Five decades and still Kool
Jul 22, 2013
By Starla Pointer
Of the News-Register
“Whether it’s for three people or 300,000, when we hit that stage, we feel that same energy,” said Kool himself, also known as Robert Bell.
Bell gave himself the nickname as an adolescent. He had just moved from Ohio to New Jersey with their family. “Everybody in Jersey City had a nickname, you know?” he recalled. “There was a guy named ‘Cool’ and I liked that, so I spelled mine with a K. The rest is history.”
The band he formed in 1964 is still going strong. It’s the longest-running R&B group out there, with four of its eight original members part of the action.
“We’re family,” Kool said of his bandmates during a phone interview from Albuquerque, N.M. “Families don’t agree on everything, of course, but we agree on enough. It’s been great.”
They tour extensively and play all over the world these days. This week, they’ll be in Yamhill County to play a Saturday night show at Spirit Mountain Casino.
The concert will start at 8 p.m. in the casino’s concert hall. A few tickets are left, starting at $25. For more information, check the casino website, at www.spiritmountain.com.
Kool, who was 14, first put together the band with his brother, sax player Ronald Bell, and friends Dennis Thomas and George Brown.
They had always gravitated toward music, Kool said. “Music was in our house,” he said. “Our grandmother played piano; our father was a boxer, but he was around a lot of musicians like Thelonious Monk and Dizzy Gillespie. He boxed in Cuba when a lot of jazz musicians hung out there, like Miles Davis.”
Influenced by the jazz greats, he and his gang first called themselves the Jazziacs. They changed the name to the Soul Town Band when they started playing backup for a Motown-wannabe revue in Jersey City.
“We had to learn the Motown hits, because that’s what the local talent wanted to sing,” Kool recalled. “By doing that, our music started to change from jazz to R&B.”
When they left the revue, they changed the name again, this time to Kool and the Flames. But James Brown was calling his group the Famous Flames at the time, and “we didn’t want a problem with the Godfather,” Kool said, so they became Kool and the Gang.
The new name became permanent when they released their debut album, titled Kool & the Gang, in 1969. Mostly instrumental, it quickly spawned a Top 40 hit of the same name. “That was exciting,” Kool recalled.
From the beginning, Kool & the Gang’s sound was unmistakable not just only for the tunes, but because of the instrumentation. In addition to the guitars, drums and keyboards standard at the time, the group included saxes, trumpets and trombones.

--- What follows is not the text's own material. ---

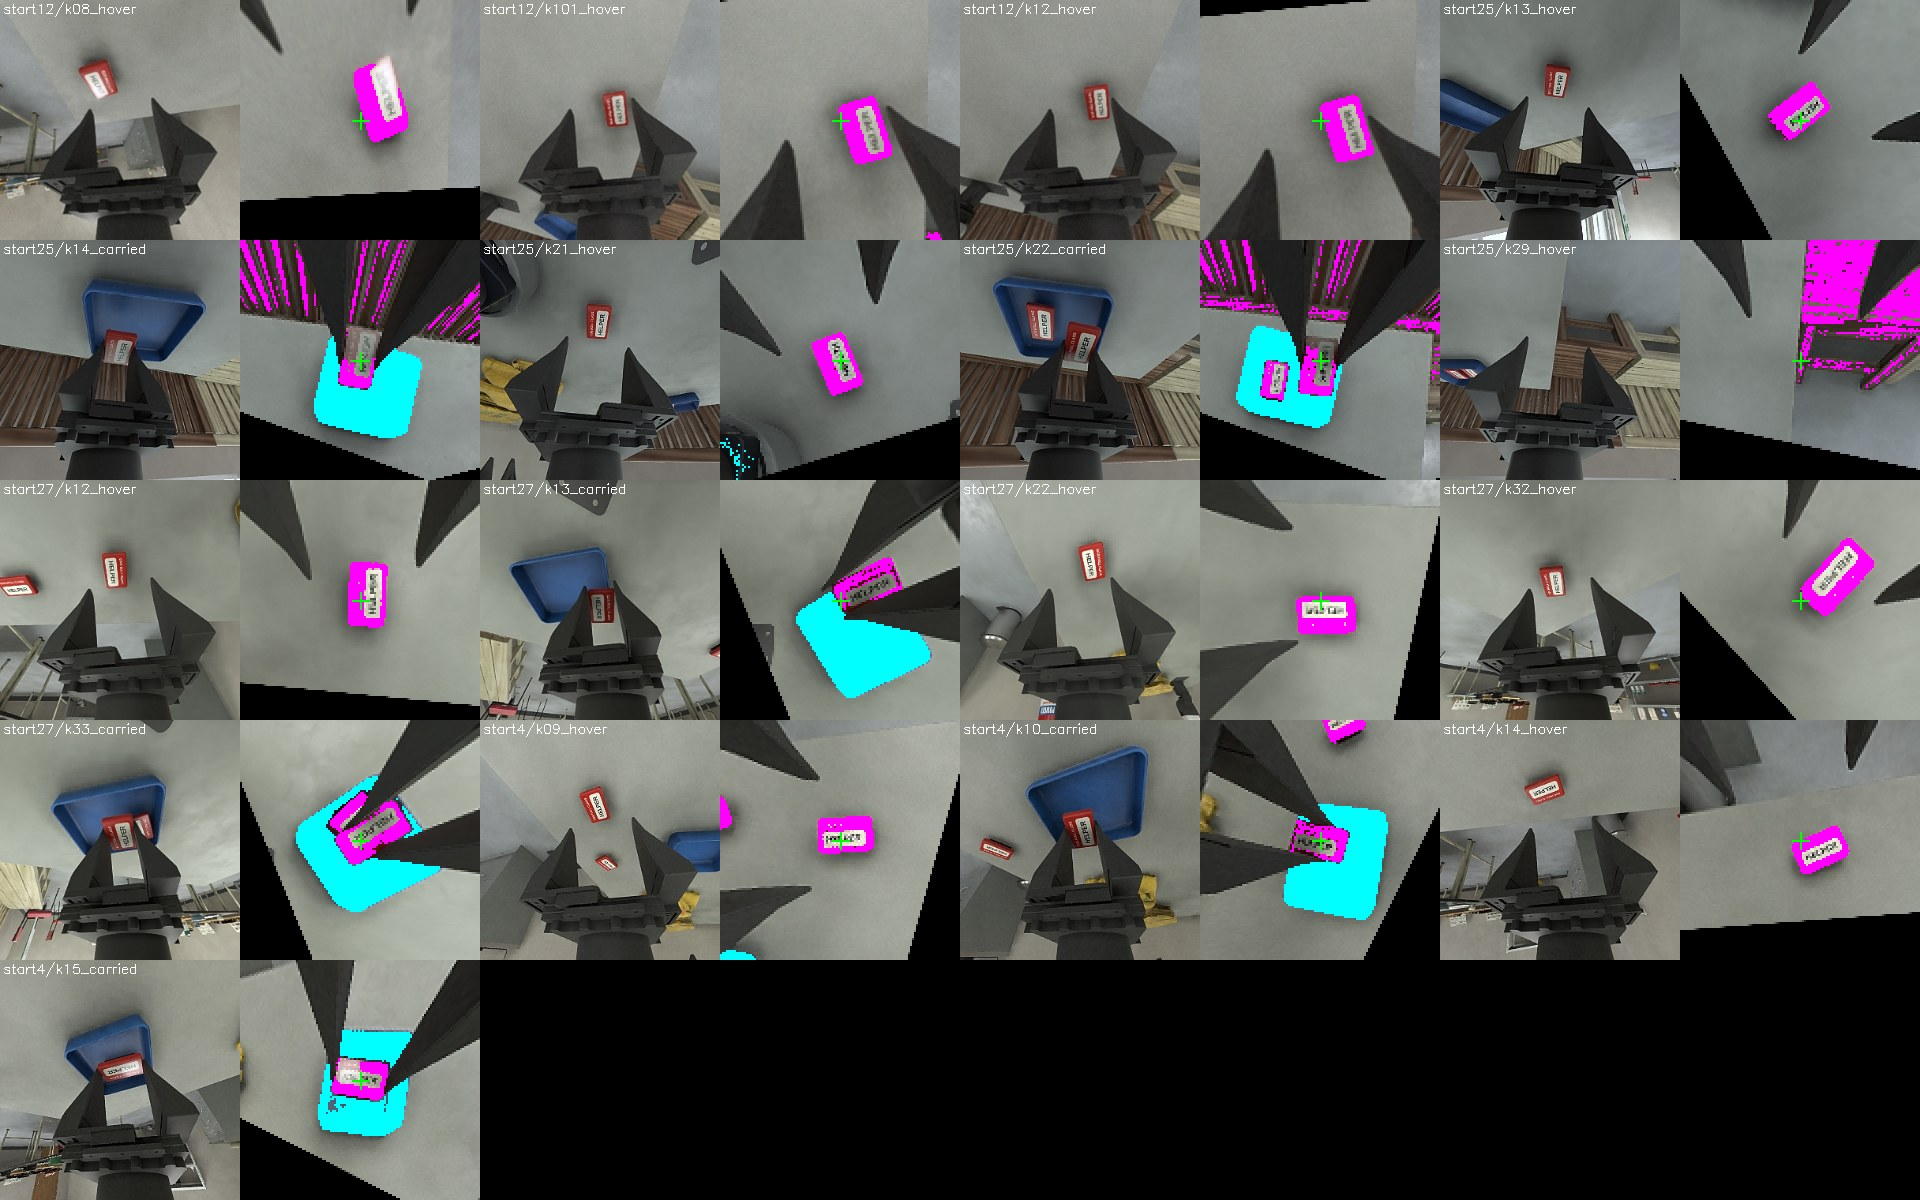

“Horns are our signature. You hear Kool & the Gang, you always hear horns,” he said.
Kool said he considers his own instrument, the bass, along with the drums the foundation of the music. On top of that rhythm, the group layers keyboards, guitars and the horns. “It’s like building a house,” he said.
More albums and hit singles followed the first one. Soon the group was known for a string of hits -- “Get Down on It,” “Ladies’ Night,” “Hollywood Swinging, Jungle Boogie,” “Fresh,” “Joanna,” “Cherish.” It’s biggest hit, 1980 “Celebration,” became an anthem.
Kool said he still loves playing those songs. In fact, the part of the band’s show he enjoys most is the section focusing on the ‘70s.
In recent years, he and his gang have toured with Van Halen and played with Kidd Rock and other artists. They’ve even been approached about doing a musical based on their library of music -- something they want to get back to when they’re not quite so busy, Kool said.
This year, for the very first time, they’re putting out a holiday collection. And next year they plan to do a new album, their first since 2005. A 50-year celebration, it will feature new material and classics performed by guest artists as well as Kool & the Gang.